Mas a questão central, observa Foucault, passa pela relação desenvolvida historicamente entre o direito e o poder, qual seja: “o papel essencial da teoria do direito, desde a Idade Média, é o de fixar a legitimidade do poder: o problema maior, central, em torno do qual se organiza toda a teoria do direito é o problema da soberania. Dizer que o problema da soberania é o problema central do direito nas sociedades ocidentais, significa que o discurso e a técnica do direito tiveram essencialmente como função dissolver, no interior do poder, o fato da dominação, pra fazer que aparecessem no lugar dessa dominação, que se queria reduzir ou mascarar, duas coisas: de um lado, os direitos legítimos da soberania, do outro, a obrigaçao legal da obediência.

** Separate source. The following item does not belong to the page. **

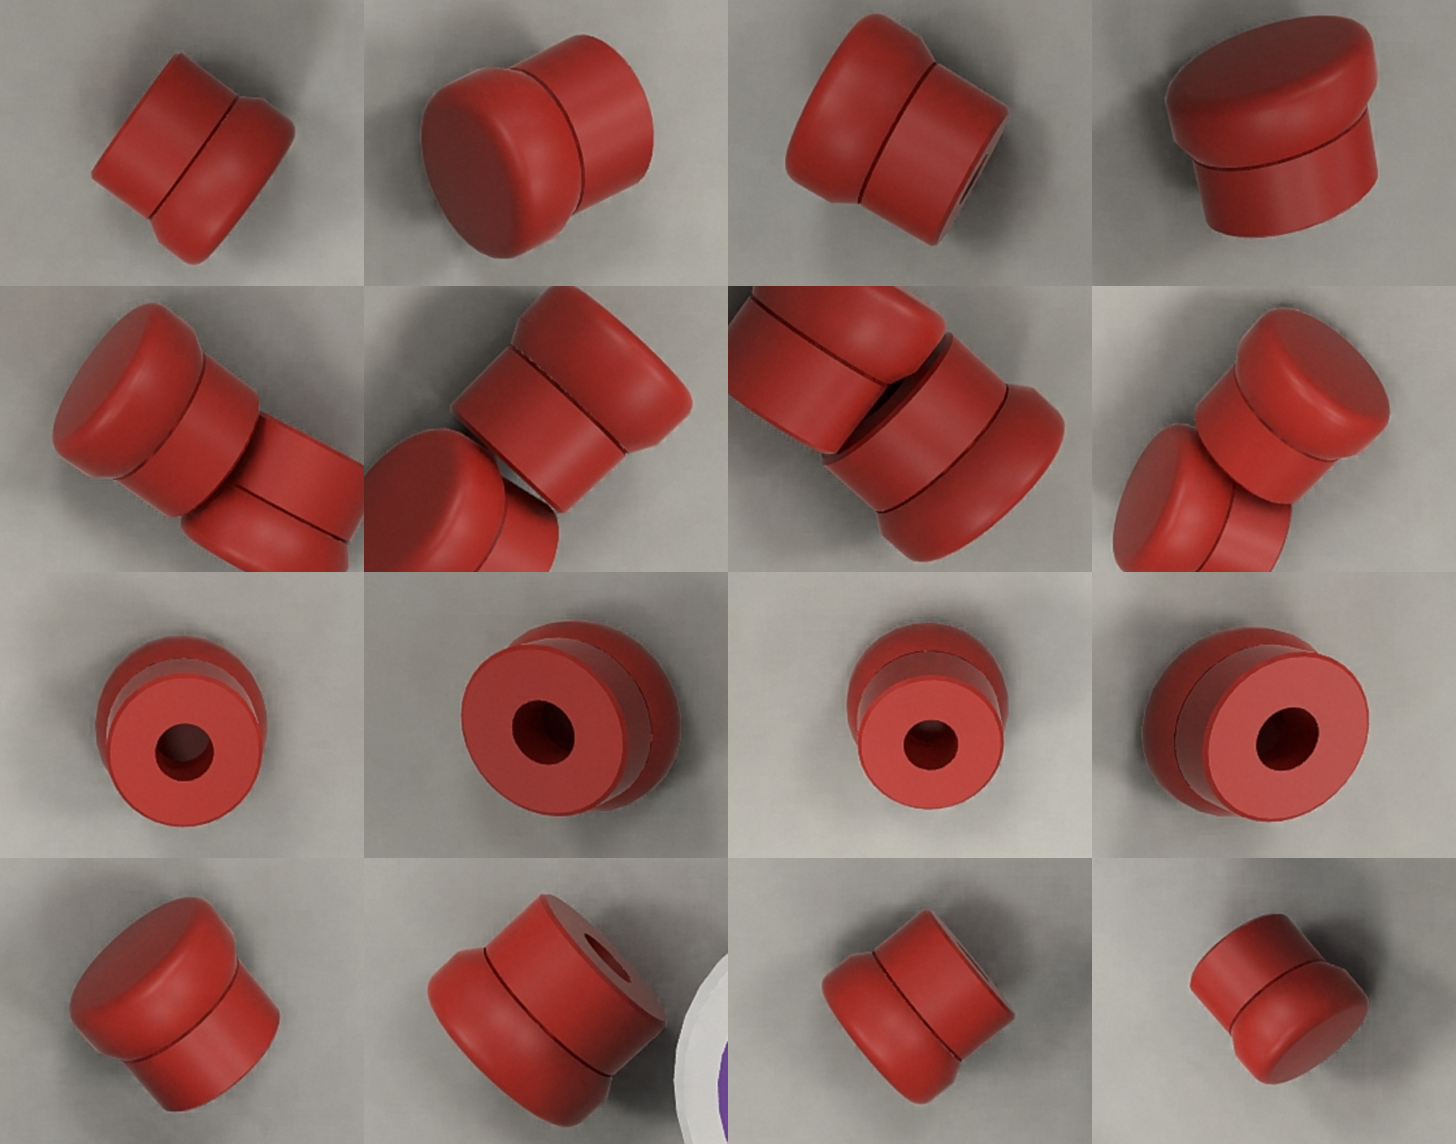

Mas Foucault quer ir além, e demonstrar como, no lugar da soberania e da obediência, surge o problema mais obscuro da dominação e da sujeição. E explica que é preciso abandonar o modelo do Leviatã, delimitado pela soberania jurídica e pela instituição do Estado para analisar o poder a partir das técnicas e táticas da dominação. Enquanto durou a

sociedade de tipo feudal, a teoria da soberania dava conta das explicações acerca da mecânica geral do poder. Mas foi nos séculos XVII e XVIII que surgiu uma nova mecânica do poder, uma das grandes invenções da sociedade burguesa, como um dos instrumentos fundamentais da implantação do capitalismo industrial e do tipo de sociedade que lhe é correlativo. Trata-se do poder “disciplinar”: “Portanto as disciplinas vão trazer um discurso que será o da regra; não o da regra jurídica derivada da soberania, mas o da regra natural, isto é, da norma. Elas definirão um código que será aquele, não da lei, mas da normalização, e elas se referirão necessariamente a um horizonte teórico que não será o edifício do direito, mas o campo das ciências humanas. E sua jurisprudência, para essas disciplinas, será a de um saber clínico.”

Foucault afirma que é entre um direito da soberania e uma mecânica da disciplina, entre esses dois limites, que se pratica o exercício do poder. Mas essa composição vem sendo desequilibrada pelo avanço do poder disciplinar, que não conhece os limites da lei. Este é um problema atual, que Foucault já identificara como ponto de estrangulamento do sistema jurídico, uma vez que com a expansão dos mecanismos de disciplina, vem-se recorrendo ao velho direito da soberania, com o intuito de limitar os efeitos do poder disciplinar. Foucault sugere que devemos recorrer a um direito novo, que seria antidisciplinar, para lutar contra os mecanismos de poder disciplinares – e repressivos – em nossa sociedade.

Bibliografia FOUCAULT, M. Em Defesa da Sociedade. Martins Fontes, São Paulo, 2002. EWALD, F. Michel Foucault, Surveiller et punir.